Now, let's go sightseeing in Natchez. This is one of the restaurants we frequent downtown, Biscuits and Blues. Greg Iles, a NY best selling author who lives in town, often mentions their crawfish and mushroom topped beignets in his books. And they are super good! In fact, that's where we ate after the tour and both John and Clyde ordered that appetizer.
I love downtown Natchez. It is very quaint and charming and it has so many good restaurants and lots of antique shops. Parking is no problem.
Below is William Johnson's building. He is the famous Barber of Natchez. If you want to know about Natchez' history first hand, you should read "The Barber of Natchez". William Johnson was a slave who rose to freedom and became a successful businessman, first as a barber and then went into real estate and other businesses, owned his own slaves, all before 1850. He kept a 2000 page diary of his day to day life including the exact amounts of what he spent and all his business records. It is really very interesting and Natchez owes a lot to him. Because of what he recorded, Natchez became aware of its past history.
These are houses that are very typical of what you see around downtown. The background picture is a bluff full of kudzu, which is everywhere here too.
Sorry, I have to show you this tree but it is part of history. This tree in front of City Hall was the same one where outlaws were actually hung. Their loved ones stood on the ground tearfully hugging them as they hang down to their last breathe. I am glad that practice does not exist anymore.
Prentiss Hall: We always held physicians' Christmas parties here in the past but the building has just sold so I am not sure if we will continue having them here, but the building and all its furnishing are really exquisite and so beautiful. It is full of antiques.
This is a private home and I am sure the owner does not believe in "less is more", lol. AJ gets a kick out of this house everytime we see it and you will never miss it driving by towards the Mississippi River.

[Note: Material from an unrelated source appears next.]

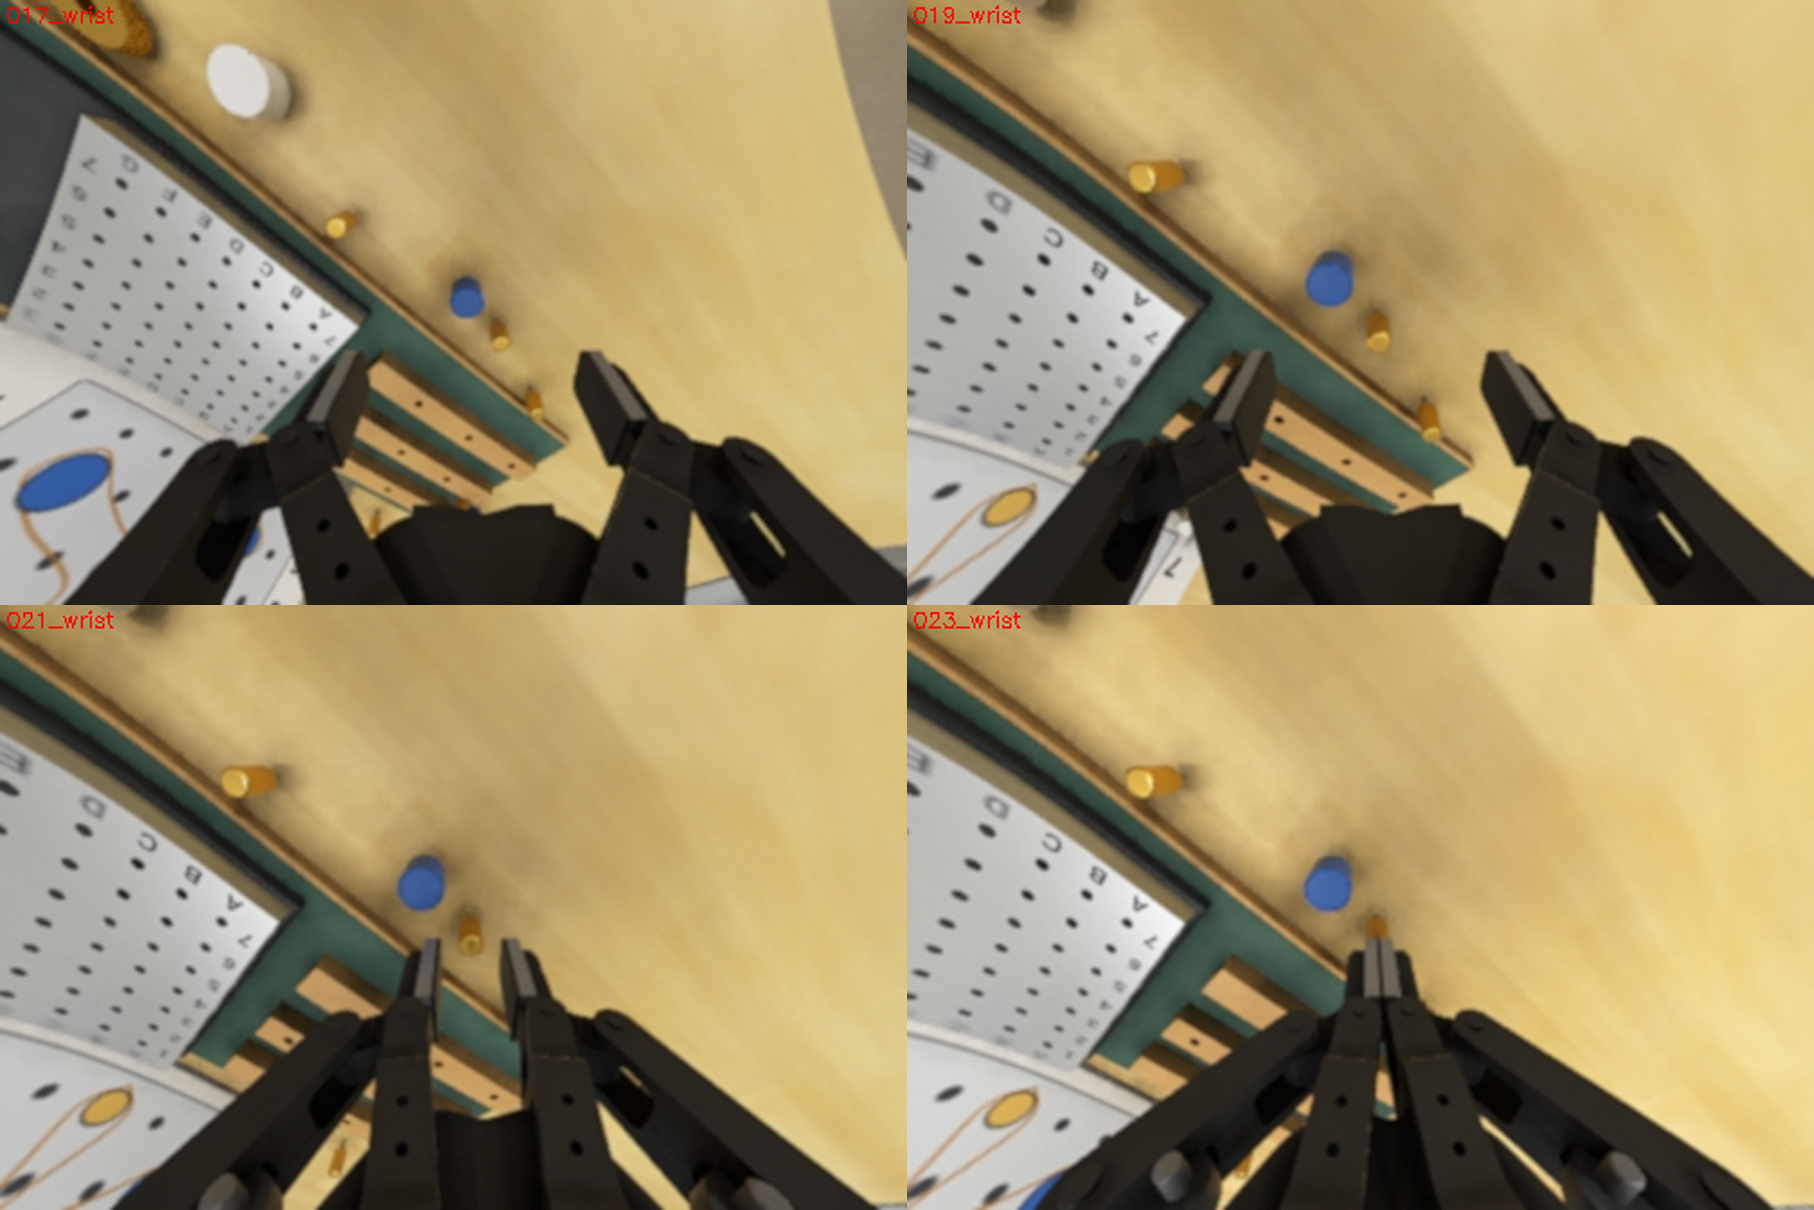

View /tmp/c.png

Have you read Greg Iles' latest novel, "The Devil's Punchbowl"? I asked our friend to take us there and so he did. It is just north of the cemetery. It was kinda spooky. The devil's punchbowl is a very deep semi circular pit and was said to be used as a hiding place by the river pirates. Some still believes that there are still some hidden treasures in there along with some skeletons and dead bodies but I am not going down there to find out.